Una bevanda che ha cambiato il mondo, che ha influito sulla cultura e sulla storia occidentale, che ha costruito attorno a sé un mito e un culto laico detto “teismo” nell’estremo oriente.

Una bevanda che per i cinesi definiva l’uomo stesso nelle sue qualità: certi uomini hanno troppo tè dentro di loro, altri troppo poco. Una bevanda verso cui si possono dedicare anni di studio anche solo dal punto di vista del mero consumatore.

Tutto ciò è vero, ma arrivare a comprenderlo al punto da volervisi dedicare è stato tutt’altro che facile. Ma in un certo senso ho sempre saputo di volermi interessare al tè: il suo richiamo nel corso degli anni riaffiorava… a sconfiggerlo erano i pessimi tè facilmente disponibili nella grande distribuzione.

Ma cominciamo dal principio.
Più in là che riesco ad andare, dove la memoria si fa così confusa che le ipotesi sono costrette a riempirne i vuoti. Giù giù fino ai tempi antichi, quando ancora il Duca non aveva la barba. Sì, so che molti tra voi lettori sono certi che io sia nato con la barba e il pickelhaube (e coglione a manovella), e non vi impedirò di crederlo.

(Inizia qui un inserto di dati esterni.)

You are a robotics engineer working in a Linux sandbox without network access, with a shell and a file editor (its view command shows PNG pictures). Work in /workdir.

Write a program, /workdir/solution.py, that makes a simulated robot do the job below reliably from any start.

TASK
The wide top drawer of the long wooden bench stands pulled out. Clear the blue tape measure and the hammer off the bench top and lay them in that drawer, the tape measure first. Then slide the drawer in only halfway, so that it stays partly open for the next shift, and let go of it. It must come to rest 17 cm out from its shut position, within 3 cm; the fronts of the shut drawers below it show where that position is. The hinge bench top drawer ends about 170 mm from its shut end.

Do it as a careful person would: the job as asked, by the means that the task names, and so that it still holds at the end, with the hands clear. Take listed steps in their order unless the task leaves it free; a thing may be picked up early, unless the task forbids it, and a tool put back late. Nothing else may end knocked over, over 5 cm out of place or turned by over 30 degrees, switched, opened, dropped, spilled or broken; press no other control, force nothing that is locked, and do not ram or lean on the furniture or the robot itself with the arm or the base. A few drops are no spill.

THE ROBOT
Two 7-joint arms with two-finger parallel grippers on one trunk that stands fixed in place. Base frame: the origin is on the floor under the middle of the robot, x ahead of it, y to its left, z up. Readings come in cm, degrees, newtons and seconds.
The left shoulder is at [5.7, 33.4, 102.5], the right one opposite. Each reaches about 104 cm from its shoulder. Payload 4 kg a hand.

O le ragazzine. Ormai uso la presenza o meno della barba per distinguere il sesso negli adulti, funziona a meraviglia.

In casa mia si è sempre bevuto il tè, poco ma sempre. Soprattutto nei mesi freddi, tornando in casa, mia madre proponeva un tè caldo, sapendo che anche se io o i miei fratelli avessimo detto “no” di sicuro mio padre avrebbe detto “sì”.

E si è sempre bevuto in due modi: all’italiana con il limone e lo zucchero a stuprare il sapore del tè creando una limonata (ma tanto le bustine da supermercato quasi sempre facevano schifo), oppure con un po’ di latte. Mio padre lo prendeva quasi sempre col latte, come aveva imparato da giovane in visita nel Regno Unito quando viaggiava come ufficiale dello stato maggiore per scambi di vario genere con altri paesi amici.

Il mio interesse per il tè e le tisane comunque non iniziò prima del liceo. Terza o quarta liceo. Prima mi interessava bere solo il caffè, che consumavo al ritmo di due moka da 4 tazzine al giorno (una al mattino e una dopo pranzo) credo, più o meno dalla prima liceo (e qualche volta una terza se dovevo studiare a sera… non perché studiassi molto, non me ne fregava nulla, ma perché arrivavo a preparare le verifiche all’ultimo giorno). Non sono sicuro, ma forse in seconda e terza media prendevo solo mezza moka al pomeriggio e basta.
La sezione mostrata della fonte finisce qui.